Vice-Chair Mark Nelson said the changes will include optimizing a huge $2800 billion portfolio, leveraging technology to increase productivity and changing the way and where jobs are performed. I did.
“We expect these actions to be the most complete by the end of 2025 and lead to 15-20% workforce cuts starting in 2025,” Nelson said.
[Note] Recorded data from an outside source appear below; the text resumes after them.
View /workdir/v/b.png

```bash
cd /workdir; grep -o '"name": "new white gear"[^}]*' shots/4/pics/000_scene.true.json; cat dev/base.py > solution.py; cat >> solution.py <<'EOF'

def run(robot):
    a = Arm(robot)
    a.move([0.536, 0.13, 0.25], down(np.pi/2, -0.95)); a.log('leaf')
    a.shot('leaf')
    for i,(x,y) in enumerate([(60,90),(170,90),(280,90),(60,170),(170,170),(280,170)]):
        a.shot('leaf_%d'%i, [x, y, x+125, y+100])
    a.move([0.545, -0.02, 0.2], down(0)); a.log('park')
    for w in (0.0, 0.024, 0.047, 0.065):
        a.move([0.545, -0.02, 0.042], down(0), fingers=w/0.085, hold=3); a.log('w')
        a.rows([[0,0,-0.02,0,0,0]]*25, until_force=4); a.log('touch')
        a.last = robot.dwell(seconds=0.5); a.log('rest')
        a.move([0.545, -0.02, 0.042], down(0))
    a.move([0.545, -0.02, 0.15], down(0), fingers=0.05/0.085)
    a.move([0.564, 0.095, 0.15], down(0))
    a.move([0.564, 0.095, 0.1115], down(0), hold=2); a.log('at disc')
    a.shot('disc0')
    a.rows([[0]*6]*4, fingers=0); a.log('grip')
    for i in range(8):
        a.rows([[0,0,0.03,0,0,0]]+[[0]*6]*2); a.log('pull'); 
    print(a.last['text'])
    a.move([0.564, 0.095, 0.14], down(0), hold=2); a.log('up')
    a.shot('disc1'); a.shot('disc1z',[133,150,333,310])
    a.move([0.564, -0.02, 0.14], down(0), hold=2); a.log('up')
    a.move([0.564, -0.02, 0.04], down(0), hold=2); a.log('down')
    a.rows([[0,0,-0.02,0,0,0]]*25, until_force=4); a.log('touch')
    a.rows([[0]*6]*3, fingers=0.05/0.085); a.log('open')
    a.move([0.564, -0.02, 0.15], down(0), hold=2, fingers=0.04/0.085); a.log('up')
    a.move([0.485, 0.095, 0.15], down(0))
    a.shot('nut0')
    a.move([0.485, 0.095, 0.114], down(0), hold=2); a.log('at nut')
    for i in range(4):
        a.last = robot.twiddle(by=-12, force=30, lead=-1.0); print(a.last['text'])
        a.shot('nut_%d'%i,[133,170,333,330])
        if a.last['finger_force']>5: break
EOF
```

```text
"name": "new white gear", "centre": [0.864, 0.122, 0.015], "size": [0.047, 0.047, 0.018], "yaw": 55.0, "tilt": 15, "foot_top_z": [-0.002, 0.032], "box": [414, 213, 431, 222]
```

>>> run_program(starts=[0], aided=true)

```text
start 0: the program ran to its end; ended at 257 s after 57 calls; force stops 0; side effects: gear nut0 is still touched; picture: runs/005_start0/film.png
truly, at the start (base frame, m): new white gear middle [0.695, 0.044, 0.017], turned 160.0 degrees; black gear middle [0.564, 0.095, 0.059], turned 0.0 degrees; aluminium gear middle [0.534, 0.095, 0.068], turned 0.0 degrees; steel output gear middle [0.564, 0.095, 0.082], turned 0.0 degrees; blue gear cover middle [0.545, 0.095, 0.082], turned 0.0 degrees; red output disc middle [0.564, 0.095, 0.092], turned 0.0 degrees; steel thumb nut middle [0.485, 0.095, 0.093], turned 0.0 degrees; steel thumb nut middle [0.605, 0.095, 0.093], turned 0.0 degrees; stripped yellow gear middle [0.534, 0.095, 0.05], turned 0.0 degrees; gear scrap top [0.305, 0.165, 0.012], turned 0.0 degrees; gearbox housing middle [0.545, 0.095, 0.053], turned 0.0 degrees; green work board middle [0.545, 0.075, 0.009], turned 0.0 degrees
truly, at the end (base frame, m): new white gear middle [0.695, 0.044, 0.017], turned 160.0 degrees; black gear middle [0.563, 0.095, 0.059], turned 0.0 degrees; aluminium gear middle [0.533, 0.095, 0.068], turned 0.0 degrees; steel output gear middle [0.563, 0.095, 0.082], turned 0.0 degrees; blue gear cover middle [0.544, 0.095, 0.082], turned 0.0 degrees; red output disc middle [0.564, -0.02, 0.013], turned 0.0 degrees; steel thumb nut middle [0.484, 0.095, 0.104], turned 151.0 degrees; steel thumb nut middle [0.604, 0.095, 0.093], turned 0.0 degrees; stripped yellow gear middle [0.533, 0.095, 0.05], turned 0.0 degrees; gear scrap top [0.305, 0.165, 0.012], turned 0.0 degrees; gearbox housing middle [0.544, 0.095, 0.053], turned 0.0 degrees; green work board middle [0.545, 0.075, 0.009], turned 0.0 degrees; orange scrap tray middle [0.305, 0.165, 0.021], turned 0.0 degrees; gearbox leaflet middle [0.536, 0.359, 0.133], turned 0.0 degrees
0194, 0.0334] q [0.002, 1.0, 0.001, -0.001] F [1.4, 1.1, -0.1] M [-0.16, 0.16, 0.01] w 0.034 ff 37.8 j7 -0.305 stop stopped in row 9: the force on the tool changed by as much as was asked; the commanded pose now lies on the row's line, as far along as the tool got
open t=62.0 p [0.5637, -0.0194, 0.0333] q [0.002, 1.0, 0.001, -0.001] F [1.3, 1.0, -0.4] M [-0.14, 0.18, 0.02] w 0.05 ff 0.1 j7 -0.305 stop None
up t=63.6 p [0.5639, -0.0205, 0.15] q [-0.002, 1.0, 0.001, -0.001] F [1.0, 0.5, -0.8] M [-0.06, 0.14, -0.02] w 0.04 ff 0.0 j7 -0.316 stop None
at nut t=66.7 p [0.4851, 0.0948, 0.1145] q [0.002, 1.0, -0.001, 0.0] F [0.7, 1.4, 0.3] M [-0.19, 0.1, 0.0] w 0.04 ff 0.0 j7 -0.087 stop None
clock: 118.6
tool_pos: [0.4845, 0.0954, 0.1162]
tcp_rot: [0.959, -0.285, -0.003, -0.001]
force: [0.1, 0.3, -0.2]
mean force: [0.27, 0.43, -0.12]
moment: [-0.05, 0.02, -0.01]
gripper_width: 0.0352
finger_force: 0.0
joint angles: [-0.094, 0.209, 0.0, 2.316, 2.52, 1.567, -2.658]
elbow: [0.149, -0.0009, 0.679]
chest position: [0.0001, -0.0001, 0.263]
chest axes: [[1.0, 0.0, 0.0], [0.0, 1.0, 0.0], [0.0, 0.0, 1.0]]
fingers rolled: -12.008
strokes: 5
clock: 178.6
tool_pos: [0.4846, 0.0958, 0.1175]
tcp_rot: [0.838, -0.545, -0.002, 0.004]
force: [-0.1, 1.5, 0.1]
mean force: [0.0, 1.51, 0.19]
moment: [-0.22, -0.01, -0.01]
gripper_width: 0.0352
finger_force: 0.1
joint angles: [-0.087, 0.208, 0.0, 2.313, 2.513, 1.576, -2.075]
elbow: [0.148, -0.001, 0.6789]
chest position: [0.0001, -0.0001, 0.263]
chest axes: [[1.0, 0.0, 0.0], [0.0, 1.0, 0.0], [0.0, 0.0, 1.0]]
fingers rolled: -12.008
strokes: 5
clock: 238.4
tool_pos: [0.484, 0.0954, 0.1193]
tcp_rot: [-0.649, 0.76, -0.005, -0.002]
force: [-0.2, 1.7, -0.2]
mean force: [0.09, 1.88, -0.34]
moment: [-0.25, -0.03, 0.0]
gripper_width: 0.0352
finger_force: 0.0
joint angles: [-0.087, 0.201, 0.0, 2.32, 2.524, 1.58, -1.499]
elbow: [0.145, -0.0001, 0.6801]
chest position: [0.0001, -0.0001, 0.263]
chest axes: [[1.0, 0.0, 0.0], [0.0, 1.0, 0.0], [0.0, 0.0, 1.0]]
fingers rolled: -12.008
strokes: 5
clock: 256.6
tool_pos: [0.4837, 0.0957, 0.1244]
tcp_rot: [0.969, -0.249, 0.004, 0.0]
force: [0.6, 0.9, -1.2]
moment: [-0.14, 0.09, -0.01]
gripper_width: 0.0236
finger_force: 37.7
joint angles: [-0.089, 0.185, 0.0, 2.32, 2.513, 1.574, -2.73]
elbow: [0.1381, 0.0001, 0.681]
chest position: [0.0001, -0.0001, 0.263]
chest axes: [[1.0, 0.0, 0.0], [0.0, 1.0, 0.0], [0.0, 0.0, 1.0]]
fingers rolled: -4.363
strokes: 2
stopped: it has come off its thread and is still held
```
Chevron’s deep cost-cutting plan calls on President Donald Trump to call on producers to “drills, babes, drills” and create another oil boom that could push down energy prices.
The plan was signalled when Chevron said it would target between $2 billion and $3 billion with targeted “structural” cost reductions from asset sales, technology use and workflow changes. I did. It follows the relocation of headquarters from San Ramon, California to Houston, Texas last month.
At the end of 2023, Chevron had around 46,000 employees, according to the annual report.
The workforce cuts follow the publication of the disappointing fourth quarter results last month. The group reported adjusted earnings of $2.06 per share, which was below Wall Street estimates of $2.11.
“I’m not going to call it a perfect storm, but it was a quarter where everything went in a single direction and it was a negative direction.”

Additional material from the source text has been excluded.